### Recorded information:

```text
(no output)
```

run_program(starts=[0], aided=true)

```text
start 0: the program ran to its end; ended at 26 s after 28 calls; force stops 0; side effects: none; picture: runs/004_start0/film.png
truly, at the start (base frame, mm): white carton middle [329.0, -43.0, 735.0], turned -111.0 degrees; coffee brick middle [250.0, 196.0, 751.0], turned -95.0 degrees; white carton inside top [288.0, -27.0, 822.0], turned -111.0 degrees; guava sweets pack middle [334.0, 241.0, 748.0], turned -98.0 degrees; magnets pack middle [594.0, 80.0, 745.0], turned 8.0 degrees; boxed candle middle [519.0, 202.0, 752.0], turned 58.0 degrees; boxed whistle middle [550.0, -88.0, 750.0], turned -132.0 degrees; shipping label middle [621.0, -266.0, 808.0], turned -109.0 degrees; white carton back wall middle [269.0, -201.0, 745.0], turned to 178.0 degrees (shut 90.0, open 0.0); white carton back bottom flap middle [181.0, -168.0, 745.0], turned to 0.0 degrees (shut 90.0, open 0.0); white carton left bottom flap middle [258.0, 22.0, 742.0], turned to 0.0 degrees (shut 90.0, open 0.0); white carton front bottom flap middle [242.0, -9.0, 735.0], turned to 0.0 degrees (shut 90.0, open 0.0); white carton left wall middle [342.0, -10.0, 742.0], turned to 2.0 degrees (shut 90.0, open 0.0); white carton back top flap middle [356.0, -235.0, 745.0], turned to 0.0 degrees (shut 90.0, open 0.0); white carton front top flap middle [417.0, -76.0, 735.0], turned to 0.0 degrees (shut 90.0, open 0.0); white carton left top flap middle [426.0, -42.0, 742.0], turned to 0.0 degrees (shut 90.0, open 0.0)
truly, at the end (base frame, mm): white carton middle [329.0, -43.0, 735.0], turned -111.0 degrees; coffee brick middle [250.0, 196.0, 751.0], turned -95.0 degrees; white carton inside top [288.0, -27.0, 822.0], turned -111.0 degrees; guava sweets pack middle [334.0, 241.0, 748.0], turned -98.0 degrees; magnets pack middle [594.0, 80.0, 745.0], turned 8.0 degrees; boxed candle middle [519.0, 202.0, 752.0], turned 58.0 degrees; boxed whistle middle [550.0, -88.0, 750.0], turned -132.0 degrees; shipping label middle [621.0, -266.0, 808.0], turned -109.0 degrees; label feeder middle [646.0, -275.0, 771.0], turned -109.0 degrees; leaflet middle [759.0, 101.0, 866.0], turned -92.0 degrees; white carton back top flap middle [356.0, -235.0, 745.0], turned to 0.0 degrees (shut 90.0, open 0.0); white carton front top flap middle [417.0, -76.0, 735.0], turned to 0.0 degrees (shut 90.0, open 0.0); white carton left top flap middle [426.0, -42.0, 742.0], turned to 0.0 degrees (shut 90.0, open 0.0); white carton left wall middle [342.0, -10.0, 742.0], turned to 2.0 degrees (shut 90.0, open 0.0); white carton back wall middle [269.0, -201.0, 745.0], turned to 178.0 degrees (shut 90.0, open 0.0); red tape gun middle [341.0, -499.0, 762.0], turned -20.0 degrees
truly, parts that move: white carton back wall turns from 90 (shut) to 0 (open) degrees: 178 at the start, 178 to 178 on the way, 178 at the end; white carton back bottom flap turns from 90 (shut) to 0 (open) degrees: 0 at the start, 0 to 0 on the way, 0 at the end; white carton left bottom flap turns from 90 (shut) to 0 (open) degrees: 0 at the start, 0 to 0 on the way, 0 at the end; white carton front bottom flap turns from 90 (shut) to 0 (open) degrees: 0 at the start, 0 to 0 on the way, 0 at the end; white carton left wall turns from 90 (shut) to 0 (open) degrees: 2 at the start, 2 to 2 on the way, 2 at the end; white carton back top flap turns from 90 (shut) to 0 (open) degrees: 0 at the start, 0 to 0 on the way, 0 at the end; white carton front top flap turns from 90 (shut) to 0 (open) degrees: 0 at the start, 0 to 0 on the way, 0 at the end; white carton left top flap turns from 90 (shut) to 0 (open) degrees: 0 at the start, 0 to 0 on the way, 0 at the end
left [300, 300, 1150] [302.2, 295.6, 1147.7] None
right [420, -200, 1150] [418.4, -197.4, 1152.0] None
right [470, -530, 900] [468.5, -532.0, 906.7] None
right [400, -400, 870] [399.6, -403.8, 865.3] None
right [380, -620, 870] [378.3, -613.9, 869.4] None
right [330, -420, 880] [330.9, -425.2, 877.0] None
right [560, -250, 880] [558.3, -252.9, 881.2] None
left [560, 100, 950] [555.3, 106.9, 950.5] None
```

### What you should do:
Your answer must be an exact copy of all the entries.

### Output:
```text
(no output)
```

run_program(starts=[0], aided=true)

```text
start 0: the program ran to its end; ended at 26 s after 28 calls; force stops 0; side effects: none; picture: runs/004_start0/film.png
truly, at the start (base frame, mm): white carton middle [329.0, -43.0, 735.0], turned -111.0 degrees; coffee brick middle [250.0, 196.0, 751.0], turned -95.0 degrees; white carton inside top [288.0, -27.0, 822.0], turned -111.0 degrees; guava sweets pack middle [334.0, 241.0, 748.0], turned -98.0 degrees; magnets pack middle [594.0, 80.0, 745.0], turned 8.0 degrees; boxed candle middle [519.0, 202.0, 752.0], turned 58.0 degrees; boxed whistle middle [550.0, -88.0, 750.0], turned -132.0 degrees; shipping label middle [621.0, -266.0, 808.0], turned -109.0 degrees; white carton back wall middle [269.0, -201.0, 745.0], turned to 178.0 degrees (shut 90.0, open 0.0); white carton back bottom flap middle [181.0, -168.0, 745.0], turned to 0.0 degrees (shut 90.0, open 0.0); white carton left bottom flap middle [258.0, 22.0, 742.0], turned to 0.0 degrees (shut 90.0, open 0.0); white carton front bottom flap middle [242.0, -9.0, 735.0], turned to 0.0 degrees (shut 90.0, open 0.0); white carton left wall middle [342.0, -10.0, 742.0], turned to 2.0 degrees (shut 90.0, open 0.0); white carton back top flap middle [356.0, -235.0, 745.0], turned to 0.0 degrees (shut 90.0, open 0.0); white carton front top flap middle [417.0, -76.0, 735.0], turned to 0.0 degrees (shut 90.0, open 0.0); white carton left top flap middle [426.0, -42.0, 742.0], turned to 0.0 degrees (shut 90.0, open 0.0)
truly, at the end (base frame, mm): white carton middle [329.0, -43.0, 735.0], turned -111.0 degrees; coffee brick middle [250.0, 196.0, 751.0], turned -95.0 degrees; white carton inside top [288.0, -27.0, 822.0], turned -111.0 degrees; guava sweets pack middle [334.0, 241.0, 748.0], turned -98.0 degrees; magnets pack middle [594.0, 80.0, 745.0], turned 8.0 degrees; boxed candle middle [519.0, 202.0, 752.0], turned 58.0 degrees; boxed whistle middle [550.0, -88.0, 750.0], turned -132.0 degrees; shipping label middle [621.0, -266.0, 808.0], turned -109.0 degrees; label feeder middle [646.0, -275.0, 771.0], turned -109.0 degrees; leaflet middle [759.0, 101.0, 866.0], turned -92.0 degrees; white carton back top flap middle [356.0, -235.0, 745.0], turned to 0.0 degrees (shut 90.0, open 0.0); white carton front top flap middle [417.0, -76.0, 735.0], turned to 0.0 degrees (shut 90.0, open 0.0); white carton left top flap middle [426.0, -42.0, 742.0], turned to 0.0 degrees (shut 90.0, open 0.0); white carton left wall middle [342.0, -10.0, 742.0], turned to 2.0 degrees (shut 90.0, open 0.0); white carton back wall middle [269.0, -201.0, 745.0], turned to 178.0 degrees (shut 90.0, open 0.0); red tape gun middle [341.0, -499.0, 762.0], turned -20.0 degrees
truly, parts that move: white carton back wall turns from 90 (shut) to 0 (open) degrees: 178 at the start, 178 to 178 on the way, 178 at the end; white carton back bottom flap turns from 90 (shut) to 0 (open) degrees: 0 at the start, 0 to 0 on the way, 0 at the end; white carton left bottom flap turns from 90 (shut) to 0 (open) degrees: 0 at the start, 0 to 0 on the way, 0 at the end; white carton front bottom flap turns from 90 (shut) to 0 (open) degrees: 0 at the start, 0 to 0 on the way, 0 at the end; white carton left wall turns from 90 (shut) to 0 (open) degrees: 2 at the start, 2 to 2 on the way, 2 at the end; white carton back top flap turns from 90 (shut) to 0 (open) degrees: 0 at the start, 0 to 0 on the way, 0 at the end; white carton front top flap turns from 90 (shut) to 0 (open) degrees: 0 at the start, 0 to 0 on the way, 0 at the end; white carton left top flap turns from 90 (shut) to 0 (open) degrees: 0 at the start, 0 to 0 on the way, 0 at the end
left [300, 300, 1150] [302.2, 295.6, 1147.7] None
right [420, -200, 1150] [418.4, -197.4, 1152.0] None
right [470, -530, 900] [468.5, -532.0, 906.7] None
right [400, -400, 870] [399.6, -403.8, 865.3] None
right [380, -620, 870] [378.3, -613.9, 869.4] None
right [330, -420, 880] [330.9, -425.2, 877.0] None
right [560, -250, 880] [558.3, -252.9, 881.2] None
left [560, 100, 950] [555.3, 106.9, 950.5] None
```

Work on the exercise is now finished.